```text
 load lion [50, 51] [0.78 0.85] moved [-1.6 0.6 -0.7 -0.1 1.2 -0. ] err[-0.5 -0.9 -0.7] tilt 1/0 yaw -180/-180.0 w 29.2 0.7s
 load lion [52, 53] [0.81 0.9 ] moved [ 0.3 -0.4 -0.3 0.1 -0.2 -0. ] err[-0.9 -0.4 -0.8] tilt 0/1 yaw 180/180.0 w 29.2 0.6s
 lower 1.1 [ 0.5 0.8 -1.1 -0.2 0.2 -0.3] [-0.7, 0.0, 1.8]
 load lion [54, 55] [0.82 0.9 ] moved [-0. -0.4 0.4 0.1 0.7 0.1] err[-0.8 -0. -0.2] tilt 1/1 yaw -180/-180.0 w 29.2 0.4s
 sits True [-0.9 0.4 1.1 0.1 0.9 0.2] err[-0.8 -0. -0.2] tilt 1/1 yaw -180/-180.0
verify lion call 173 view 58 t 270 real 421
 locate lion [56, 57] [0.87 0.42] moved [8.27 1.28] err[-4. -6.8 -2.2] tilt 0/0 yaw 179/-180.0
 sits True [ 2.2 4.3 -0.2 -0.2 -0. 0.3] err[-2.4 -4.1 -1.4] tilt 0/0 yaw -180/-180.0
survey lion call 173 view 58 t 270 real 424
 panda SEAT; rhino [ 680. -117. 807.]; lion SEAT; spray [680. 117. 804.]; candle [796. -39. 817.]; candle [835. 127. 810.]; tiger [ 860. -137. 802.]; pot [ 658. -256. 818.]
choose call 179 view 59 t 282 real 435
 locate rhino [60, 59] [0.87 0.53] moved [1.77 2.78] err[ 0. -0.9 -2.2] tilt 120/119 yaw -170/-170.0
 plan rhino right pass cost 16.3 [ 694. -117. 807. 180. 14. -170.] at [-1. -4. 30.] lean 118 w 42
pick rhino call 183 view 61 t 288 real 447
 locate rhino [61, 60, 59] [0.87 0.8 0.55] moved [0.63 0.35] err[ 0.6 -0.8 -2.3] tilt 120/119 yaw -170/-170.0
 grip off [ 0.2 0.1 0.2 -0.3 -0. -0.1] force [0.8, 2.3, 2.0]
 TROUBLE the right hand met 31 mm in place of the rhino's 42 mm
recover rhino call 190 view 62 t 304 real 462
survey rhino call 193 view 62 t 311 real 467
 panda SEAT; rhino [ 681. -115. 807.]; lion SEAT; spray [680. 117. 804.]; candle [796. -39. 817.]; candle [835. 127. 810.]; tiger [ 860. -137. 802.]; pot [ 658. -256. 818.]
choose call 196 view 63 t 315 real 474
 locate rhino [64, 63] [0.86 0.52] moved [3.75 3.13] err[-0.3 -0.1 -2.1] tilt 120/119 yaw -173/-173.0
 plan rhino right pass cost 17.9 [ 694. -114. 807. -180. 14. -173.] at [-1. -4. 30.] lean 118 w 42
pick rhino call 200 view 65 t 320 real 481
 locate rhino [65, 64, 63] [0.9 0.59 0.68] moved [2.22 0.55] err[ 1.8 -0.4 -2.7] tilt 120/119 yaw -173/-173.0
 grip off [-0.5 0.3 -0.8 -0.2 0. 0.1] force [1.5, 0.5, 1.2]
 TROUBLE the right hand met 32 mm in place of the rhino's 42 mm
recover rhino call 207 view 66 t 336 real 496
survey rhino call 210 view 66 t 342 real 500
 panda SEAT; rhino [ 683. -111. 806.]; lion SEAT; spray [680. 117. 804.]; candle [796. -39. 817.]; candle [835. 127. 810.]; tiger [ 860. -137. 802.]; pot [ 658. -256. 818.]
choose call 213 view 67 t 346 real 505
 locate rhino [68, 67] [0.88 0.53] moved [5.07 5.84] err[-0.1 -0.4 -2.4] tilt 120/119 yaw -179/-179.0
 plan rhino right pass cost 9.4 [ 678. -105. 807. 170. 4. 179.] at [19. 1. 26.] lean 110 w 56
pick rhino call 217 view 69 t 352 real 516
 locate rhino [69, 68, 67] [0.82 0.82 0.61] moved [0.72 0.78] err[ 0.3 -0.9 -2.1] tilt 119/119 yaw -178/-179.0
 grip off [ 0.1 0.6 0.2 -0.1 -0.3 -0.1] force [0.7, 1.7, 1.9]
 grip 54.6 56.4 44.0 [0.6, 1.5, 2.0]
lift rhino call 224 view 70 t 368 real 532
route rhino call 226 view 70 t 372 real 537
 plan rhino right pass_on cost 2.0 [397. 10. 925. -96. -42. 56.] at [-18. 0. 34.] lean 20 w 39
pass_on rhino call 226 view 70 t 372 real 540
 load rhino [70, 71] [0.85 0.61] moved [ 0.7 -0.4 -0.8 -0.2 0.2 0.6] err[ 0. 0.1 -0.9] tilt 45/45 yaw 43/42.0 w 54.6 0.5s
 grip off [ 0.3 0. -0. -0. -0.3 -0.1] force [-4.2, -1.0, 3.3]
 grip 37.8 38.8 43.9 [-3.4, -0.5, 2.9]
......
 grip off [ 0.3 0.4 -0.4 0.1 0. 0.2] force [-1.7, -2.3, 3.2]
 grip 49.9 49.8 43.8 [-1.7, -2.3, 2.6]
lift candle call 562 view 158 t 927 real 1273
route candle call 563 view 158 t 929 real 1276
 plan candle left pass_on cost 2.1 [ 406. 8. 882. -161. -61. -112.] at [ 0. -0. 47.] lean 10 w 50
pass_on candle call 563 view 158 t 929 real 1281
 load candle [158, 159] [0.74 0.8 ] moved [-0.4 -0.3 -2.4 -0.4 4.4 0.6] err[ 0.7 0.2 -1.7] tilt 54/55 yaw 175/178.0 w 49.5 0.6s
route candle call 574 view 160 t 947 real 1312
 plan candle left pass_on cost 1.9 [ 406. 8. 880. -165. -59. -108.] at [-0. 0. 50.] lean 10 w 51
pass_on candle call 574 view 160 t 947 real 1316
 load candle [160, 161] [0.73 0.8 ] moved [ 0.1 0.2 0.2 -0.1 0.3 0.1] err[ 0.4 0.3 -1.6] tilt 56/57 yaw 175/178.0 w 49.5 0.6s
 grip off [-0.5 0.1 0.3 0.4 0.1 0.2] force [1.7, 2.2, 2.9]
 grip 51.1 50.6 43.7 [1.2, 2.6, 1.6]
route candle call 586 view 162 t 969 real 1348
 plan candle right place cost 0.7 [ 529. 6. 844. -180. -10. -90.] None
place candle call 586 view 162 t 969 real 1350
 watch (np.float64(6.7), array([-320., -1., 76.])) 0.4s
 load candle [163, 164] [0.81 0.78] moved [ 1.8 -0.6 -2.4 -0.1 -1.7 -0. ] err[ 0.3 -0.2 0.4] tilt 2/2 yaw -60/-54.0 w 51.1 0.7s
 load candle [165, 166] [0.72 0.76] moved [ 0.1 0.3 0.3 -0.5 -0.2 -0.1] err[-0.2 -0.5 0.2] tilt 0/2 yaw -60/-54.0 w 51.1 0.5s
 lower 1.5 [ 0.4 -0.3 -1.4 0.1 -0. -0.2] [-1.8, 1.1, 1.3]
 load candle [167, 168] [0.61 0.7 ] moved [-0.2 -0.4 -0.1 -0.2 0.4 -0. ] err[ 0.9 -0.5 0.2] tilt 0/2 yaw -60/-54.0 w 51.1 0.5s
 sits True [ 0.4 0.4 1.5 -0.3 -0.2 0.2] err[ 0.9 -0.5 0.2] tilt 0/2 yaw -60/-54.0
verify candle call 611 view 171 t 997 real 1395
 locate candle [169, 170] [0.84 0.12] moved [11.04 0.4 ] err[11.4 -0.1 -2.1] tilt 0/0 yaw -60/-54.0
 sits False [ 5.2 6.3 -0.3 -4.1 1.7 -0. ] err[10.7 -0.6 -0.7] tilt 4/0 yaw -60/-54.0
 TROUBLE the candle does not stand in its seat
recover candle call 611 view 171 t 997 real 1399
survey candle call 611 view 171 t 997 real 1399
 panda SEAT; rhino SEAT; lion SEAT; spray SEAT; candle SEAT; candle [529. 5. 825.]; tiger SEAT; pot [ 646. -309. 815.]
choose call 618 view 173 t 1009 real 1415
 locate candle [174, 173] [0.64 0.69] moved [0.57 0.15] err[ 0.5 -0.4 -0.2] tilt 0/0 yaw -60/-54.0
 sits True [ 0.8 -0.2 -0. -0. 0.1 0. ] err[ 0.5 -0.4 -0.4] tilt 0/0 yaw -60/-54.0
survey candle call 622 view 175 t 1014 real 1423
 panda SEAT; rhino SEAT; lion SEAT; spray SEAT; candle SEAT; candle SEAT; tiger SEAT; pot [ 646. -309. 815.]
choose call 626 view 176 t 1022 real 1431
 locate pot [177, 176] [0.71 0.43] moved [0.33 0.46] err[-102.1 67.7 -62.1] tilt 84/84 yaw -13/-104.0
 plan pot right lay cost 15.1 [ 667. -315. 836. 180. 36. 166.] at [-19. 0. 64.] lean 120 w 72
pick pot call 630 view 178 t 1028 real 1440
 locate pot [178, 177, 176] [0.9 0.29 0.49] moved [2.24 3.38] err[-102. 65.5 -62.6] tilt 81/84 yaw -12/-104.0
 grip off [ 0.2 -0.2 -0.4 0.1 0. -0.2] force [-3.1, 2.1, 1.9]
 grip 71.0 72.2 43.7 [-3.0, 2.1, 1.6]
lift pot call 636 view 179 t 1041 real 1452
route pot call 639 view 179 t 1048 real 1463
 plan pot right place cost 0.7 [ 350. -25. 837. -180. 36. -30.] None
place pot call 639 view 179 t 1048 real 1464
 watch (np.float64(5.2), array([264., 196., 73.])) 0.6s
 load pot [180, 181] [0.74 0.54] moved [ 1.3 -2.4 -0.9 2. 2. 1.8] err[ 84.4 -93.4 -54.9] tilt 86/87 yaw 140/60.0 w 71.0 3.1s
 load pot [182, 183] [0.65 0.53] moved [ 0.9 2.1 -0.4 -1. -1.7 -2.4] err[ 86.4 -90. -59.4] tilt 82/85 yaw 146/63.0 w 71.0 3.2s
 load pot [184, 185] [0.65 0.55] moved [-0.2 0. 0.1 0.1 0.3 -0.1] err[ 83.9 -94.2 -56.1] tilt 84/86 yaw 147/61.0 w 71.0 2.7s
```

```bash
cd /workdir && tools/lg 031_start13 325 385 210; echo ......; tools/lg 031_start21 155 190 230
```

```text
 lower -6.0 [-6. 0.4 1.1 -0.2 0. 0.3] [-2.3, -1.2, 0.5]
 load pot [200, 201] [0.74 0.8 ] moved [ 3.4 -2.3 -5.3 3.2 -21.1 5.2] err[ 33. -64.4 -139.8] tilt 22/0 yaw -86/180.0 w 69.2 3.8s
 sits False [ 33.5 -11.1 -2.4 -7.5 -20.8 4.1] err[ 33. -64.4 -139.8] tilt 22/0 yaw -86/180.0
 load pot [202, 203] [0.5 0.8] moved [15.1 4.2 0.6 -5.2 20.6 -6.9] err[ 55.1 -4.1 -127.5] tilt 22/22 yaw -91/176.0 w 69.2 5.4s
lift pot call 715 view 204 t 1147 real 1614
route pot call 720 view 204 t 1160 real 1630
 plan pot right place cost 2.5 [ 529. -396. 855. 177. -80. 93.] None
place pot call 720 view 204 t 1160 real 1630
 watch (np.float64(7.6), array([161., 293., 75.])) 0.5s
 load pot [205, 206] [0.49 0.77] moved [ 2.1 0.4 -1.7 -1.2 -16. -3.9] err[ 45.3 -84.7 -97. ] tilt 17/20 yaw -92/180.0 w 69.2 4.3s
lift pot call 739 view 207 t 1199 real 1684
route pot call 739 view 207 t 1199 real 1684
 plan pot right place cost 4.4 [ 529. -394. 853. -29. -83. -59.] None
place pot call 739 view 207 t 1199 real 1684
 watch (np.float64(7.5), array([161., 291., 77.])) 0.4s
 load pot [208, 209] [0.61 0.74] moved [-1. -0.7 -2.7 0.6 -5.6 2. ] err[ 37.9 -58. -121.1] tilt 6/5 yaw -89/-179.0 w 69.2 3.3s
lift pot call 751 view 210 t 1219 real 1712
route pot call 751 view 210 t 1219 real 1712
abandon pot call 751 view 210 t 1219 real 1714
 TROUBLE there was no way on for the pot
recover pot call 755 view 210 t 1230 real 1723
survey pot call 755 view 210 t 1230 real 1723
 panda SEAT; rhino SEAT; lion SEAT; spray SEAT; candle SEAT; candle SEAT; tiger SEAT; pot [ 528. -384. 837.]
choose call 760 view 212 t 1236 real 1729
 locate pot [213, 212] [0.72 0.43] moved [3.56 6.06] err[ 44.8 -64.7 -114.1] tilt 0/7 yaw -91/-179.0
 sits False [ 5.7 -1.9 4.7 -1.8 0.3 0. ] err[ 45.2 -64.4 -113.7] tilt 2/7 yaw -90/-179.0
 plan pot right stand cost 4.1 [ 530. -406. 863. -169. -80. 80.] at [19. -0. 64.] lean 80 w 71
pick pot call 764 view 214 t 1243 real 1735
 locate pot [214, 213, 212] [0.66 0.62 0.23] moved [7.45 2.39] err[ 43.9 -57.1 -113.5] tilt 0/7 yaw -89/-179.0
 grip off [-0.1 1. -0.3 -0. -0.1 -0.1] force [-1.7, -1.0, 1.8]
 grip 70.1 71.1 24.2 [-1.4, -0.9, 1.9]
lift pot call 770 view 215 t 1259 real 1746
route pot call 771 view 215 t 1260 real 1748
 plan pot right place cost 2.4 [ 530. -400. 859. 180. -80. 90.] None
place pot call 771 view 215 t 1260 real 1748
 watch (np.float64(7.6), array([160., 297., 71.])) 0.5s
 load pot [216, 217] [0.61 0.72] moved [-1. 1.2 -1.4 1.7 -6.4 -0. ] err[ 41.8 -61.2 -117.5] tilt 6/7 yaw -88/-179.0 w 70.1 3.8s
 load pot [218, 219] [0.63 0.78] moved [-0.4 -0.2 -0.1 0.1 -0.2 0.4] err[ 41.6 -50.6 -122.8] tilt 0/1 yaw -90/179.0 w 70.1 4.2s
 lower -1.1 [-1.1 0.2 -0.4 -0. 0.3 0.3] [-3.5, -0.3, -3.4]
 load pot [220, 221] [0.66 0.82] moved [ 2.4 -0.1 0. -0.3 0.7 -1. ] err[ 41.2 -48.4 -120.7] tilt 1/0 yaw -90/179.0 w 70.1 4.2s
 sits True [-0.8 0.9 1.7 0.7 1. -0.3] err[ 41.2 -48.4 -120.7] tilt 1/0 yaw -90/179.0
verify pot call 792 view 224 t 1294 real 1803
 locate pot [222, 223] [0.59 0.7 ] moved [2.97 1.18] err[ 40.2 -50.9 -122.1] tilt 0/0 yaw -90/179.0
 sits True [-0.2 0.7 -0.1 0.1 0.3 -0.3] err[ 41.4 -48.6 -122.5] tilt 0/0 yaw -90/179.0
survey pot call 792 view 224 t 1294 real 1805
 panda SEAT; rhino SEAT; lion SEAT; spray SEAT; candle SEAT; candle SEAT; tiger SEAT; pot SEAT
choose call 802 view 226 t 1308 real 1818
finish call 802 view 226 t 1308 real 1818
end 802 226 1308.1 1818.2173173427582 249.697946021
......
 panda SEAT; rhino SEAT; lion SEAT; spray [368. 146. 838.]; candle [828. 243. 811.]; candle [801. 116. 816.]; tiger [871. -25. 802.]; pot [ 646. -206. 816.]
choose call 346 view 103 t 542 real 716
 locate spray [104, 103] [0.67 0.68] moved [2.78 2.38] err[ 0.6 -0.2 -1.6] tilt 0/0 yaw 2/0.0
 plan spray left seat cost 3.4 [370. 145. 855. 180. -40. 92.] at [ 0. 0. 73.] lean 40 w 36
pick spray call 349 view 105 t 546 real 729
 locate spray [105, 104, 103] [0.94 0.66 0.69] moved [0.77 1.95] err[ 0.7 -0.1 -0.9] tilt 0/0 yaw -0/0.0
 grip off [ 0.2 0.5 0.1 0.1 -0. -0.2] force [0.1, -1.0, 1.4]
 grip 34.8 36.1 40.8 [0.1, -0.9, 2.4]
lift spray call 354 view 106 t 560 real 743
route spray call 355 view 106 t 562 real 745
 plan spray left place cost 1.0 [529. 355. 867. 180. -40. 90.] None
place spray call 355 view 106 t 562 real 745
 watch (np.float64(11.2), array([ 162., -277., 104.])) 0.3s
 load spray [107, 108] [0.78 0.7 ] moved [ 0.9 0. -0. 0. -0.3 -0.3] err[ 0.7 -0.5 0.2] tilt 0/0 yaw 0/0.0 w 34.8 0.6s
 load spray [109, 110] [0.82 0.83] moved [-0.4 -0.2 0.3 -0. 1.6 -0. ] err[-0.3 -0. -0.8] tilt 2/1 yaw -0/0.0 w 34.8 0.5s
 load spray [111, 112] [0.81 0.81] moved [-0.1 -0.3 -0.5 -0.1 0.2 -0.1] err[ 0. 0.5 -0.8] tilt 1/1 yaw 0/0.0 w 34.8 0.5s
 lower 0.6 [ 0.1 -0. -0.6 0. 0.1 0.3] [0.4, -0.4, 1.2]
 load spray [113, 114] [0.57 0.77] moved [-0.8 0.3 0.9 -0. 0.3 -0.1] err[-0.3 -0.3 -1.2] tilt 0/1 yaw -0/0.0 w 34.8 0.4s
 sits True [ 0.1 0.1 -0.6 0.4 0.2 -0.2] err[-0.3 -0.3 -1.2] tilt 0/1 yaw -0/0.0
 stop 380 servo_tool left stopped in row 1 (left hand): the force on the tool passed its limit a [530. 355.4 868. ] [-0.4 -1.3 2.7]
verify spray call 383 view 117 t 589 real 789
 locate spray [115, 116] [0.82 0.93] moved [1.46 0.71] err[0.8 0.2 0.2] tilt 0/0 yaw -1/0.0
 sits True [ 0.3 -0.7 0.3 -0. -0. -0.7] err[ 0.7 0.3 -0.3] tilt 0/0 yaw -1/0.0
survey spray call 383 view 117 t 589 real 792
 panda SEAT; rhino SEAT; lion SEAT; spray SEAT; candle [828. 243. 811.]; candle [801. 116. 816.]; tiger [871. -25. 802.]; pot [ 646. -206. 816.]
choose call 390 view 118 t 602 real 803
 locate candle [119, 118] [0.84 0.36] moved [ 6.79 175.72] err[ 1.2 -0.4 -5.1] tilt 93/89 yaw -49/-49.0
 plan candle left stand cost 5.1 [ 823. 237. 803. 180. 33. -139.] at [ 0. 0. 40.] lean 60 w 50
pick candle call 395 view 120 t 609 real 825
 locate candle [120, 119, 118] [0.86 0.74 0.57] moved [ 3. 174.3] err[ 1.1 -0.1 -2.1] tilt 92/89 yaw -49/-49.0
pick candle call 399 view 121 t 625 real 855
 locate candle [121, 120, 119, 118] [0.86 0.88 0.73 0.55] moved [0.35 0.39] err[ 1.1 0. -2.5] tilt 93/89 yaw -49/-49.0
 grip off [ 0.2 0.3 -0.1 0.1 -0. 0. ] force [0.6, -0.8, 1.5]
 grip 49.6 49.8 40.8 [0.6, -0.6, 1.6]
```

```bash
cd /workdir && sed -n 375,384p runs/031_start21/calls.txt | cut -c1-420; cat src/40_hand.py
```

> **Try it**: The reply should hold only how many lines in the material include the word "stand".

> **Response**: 3